USC’s Information Sciences Institute (ISI) held a press conference Wednesday morning in Marina Del Rey to address AI advancements and concerns, covering topics ranging from password protection to online sex trafficking advertisements.
Public Communications Manager Magali Gruet introduced the organization, saying, “We do a lot of research in artificial intelligence, in cybersecurity. We do some quantum, we do computing, we even do some space work.”
The ISI research team, consisting of over 400 scientists and Ph.D students, then presented their AI research, new programs, and other industry-changing developments during the two hour conference.
ISI computer scientist Genevieve Bartlett kicked off the conference by discussing her work on automating anti-phishing software and how she plans on using AI to take down scams systems more efficiently.
“I think something we all know is that the weakest link is going to be humans,” she said regarding online security. “So a lot of our work is in detecting scams, understanding the risk of things like an email or a social media contact”.
Jelena Mirkovic, a computer scientist and project leader for ISI, then gave an in-depth presentation about the relationship between people and passwords and how the human affinity for personal and memorable passwords affects our likelihood of getting scammed.
Her studies showed that one way to encourage the use of secure passwords that remained memorable was to “leverage existing memories that users have and then elicit those memories through a series of questions,” creating a password that is long and complex but more attractive to users than a randomly generated sequence.
Another technological development presented during the conference is a program that uses AI to prevent sex trafficking, persecute predators and even recognize those who are more at risk for online sex crimes.
“It’s there in almost every city, it’s there in almost every country, you know, developed, developing, and we just don’t know enough about it,” said ISI research lead Mayank Kejriwal on what drove him to study how to combat sex trafficking.

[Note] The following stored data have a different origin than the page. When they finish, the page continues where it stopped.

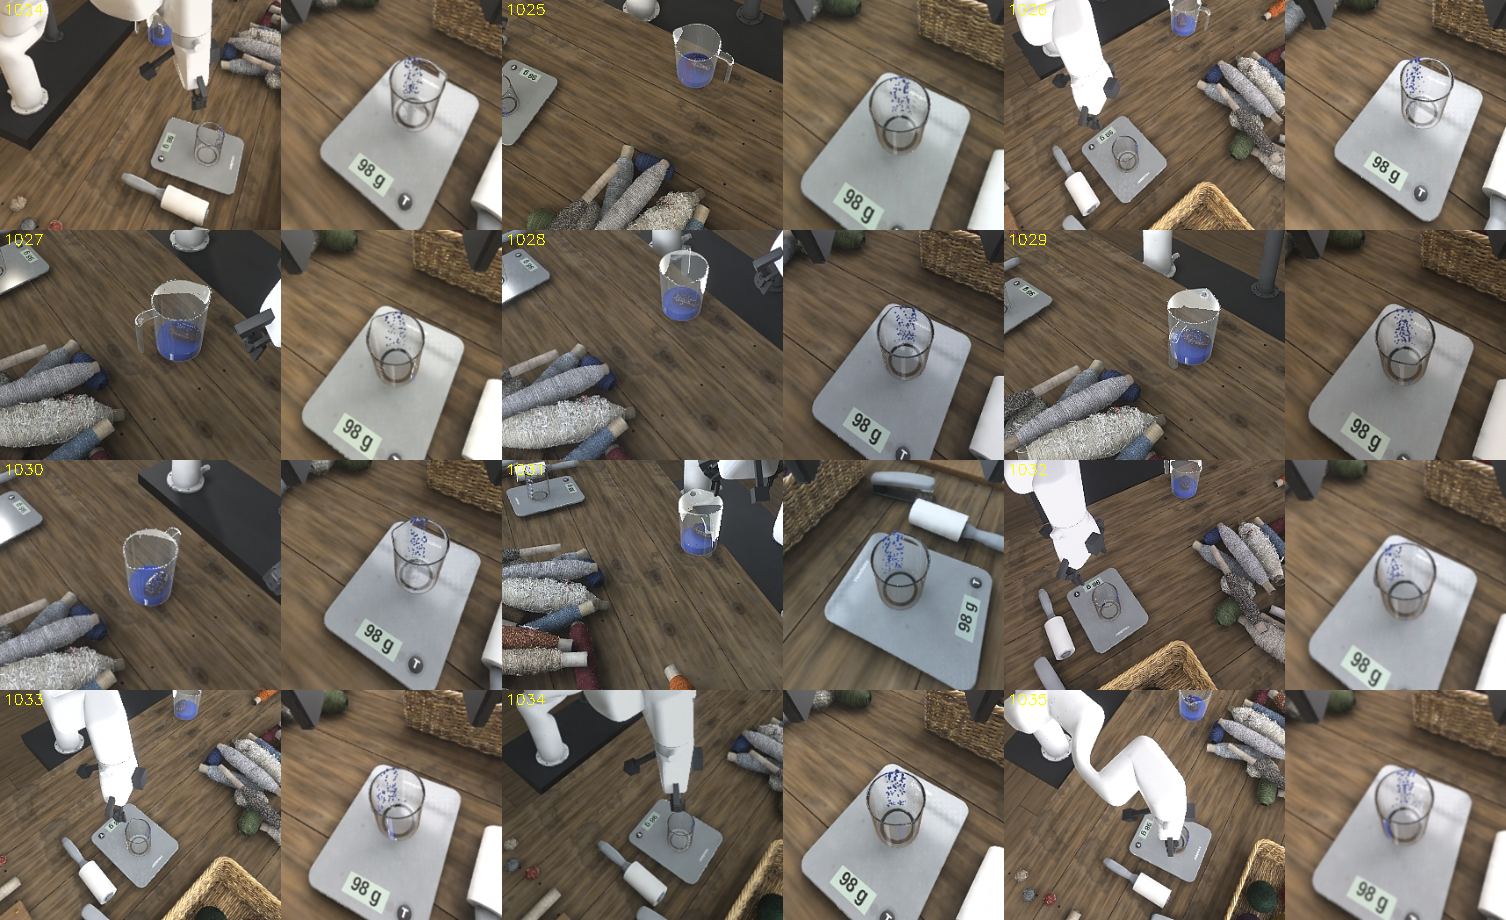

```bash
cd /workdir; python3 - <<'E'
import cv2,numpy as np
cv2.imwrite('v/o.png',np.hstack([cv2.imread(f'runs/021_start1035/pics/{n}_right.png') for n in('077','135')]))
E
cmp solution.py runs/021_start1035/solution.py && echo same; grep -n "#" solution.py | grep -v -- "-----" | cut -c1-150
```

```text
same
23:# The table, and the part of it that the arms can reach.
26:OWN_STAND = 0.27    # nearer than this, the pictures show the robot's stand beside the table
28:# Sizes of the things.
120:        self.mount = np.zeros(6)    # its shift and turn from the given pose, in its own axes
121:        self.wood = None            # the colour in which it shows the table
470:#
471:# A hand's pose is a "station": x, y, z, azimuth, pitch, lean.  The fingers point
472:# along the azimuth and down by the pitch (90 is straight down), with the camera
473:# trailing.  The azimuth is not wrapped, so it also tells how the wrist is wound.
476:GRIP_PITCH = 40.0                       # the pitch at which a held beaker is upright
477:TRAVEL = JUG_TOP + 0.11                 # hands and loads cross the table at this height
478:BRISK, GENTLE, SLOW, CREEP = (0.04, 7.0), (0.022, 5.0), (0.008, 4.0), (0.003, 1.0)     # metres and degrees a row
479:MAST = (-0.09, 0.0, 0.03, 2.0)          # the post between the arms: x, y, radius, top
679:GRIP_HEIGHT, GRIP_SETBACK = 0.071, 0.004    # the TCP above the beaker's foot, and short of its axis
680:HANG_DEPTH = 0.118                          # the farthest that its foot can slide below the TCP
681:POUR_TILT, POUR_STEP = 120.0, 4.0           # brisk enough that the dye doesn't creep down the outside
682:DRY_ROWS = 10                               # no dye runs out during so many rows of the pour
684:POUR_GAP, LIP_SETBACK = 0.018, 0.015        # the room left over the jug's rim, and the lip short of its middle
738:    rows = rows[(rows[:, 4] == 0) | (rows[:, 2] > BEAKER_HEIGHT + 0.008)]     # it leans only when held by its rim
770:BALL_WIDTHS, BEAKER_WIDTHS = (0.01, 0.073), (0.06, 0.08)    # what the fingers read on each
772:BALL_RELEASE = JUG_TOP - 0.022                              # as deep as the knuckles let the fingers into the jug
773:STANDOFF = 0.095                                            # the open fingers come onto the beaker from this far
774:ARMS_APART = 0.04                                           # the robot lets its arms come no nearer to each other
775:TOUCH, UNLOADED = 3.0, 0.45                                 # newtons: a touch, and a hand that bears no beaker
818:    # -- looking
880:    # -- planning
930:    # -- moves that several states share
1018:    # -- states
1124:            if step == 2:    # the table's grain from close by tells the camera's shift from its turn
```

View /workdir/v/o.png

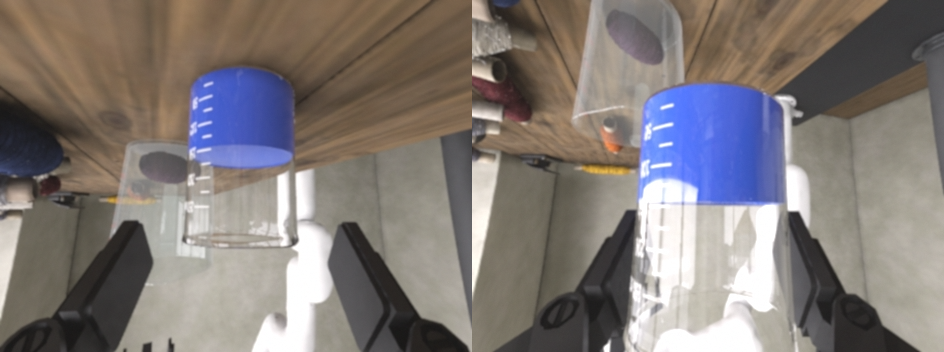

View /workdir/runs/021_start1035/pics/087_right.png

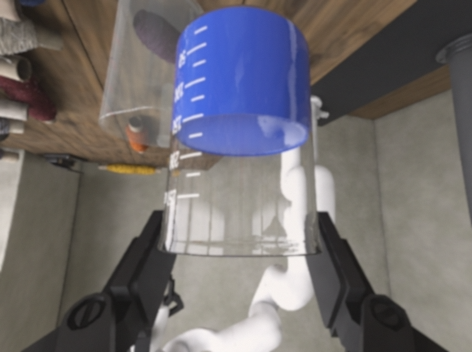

Through evidence collected by a program he helped create called Domain Specific Inside Graph (DIG), which uses AI is used to identify and report online sex trafficking advertisements, multiple traffickers have been prosecuted. According to Kejriwal, the program is used by more than 200 law enforcement agencies.
However, with the rapid advancements like DIG in the AI industry comes a need for ethical evaluation of these systems. Research Assistant Professor Fred Morstatter’s studies focus on bias and fairness in AI, and the ways that we can prevent the reproduction of harmful human mindsets by artificially intelligent entities.
The tools Morstatter and his team build to audit these trained biases look for datasets that discriminate against marginalized groups such as people of color, women, and members of the LGBTQ+ community.
“People like to criticize the AI systems for having bias in them.” says Morstatter. “Really what they’re doing is they’re propagating the biases that people take.”